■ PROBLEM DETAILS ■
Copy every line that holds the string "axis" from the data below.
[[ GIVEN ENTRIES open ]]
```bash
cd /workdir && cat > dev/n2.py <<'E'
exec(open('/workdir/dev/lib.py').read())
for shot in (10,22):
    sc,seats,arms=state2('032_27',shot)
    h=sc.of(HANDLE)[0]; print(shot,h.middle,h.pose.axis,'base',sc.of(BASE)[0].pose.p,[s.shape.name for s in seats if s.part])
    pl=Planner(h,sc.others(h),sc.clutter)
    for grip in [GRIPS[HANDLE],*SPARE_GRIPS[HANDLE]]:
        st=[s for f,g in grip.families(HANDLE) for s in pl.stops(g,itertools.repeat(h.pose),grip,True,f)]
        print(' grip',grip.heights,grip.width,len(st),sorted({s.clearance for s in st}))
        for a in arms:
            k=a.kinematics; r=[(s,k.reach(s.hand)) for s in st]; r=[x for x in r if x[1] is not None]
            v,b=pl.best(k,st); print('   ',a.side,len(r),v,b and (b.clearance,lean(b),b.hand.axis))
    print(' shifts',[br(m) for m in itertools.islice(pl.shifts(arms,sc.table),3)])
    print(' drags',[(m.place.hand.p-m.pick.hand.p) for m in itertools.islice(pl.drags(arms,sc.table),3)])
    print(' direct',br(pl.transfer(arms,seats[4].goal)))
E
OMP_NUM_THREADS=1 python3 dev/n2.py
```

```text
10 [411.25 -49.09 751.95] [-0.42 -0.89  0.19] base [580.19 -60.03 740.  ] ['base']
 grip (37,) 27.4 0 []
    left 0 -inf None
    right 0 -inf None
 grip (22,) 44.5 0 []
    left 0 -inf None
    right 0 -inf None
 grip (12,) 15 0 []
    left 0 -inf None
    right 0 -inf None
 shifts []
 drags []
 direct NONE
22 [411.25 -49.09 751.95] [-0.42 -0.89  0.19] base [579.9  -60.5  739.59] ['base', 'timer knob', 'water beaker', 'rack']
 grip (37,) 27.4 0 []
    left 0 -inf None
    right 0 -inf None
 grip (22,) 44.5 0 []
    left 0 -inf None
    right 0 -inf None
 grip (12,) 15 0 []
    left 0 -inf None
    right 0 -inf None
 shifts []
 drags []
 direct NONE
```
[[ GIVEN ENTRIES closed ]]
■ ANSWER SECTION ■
    h=sc.of(HANDLE)[0]; print(shot,h.middle,h.pose.axis,'base',sc.of(BASE)[0].pose.p,[s.shape.name for s in seats if s.part])
            v,b=pl.best(k,st); print('   ',a.side,len(r),v,b and (b.clearance,lean(b),b.hand.axis))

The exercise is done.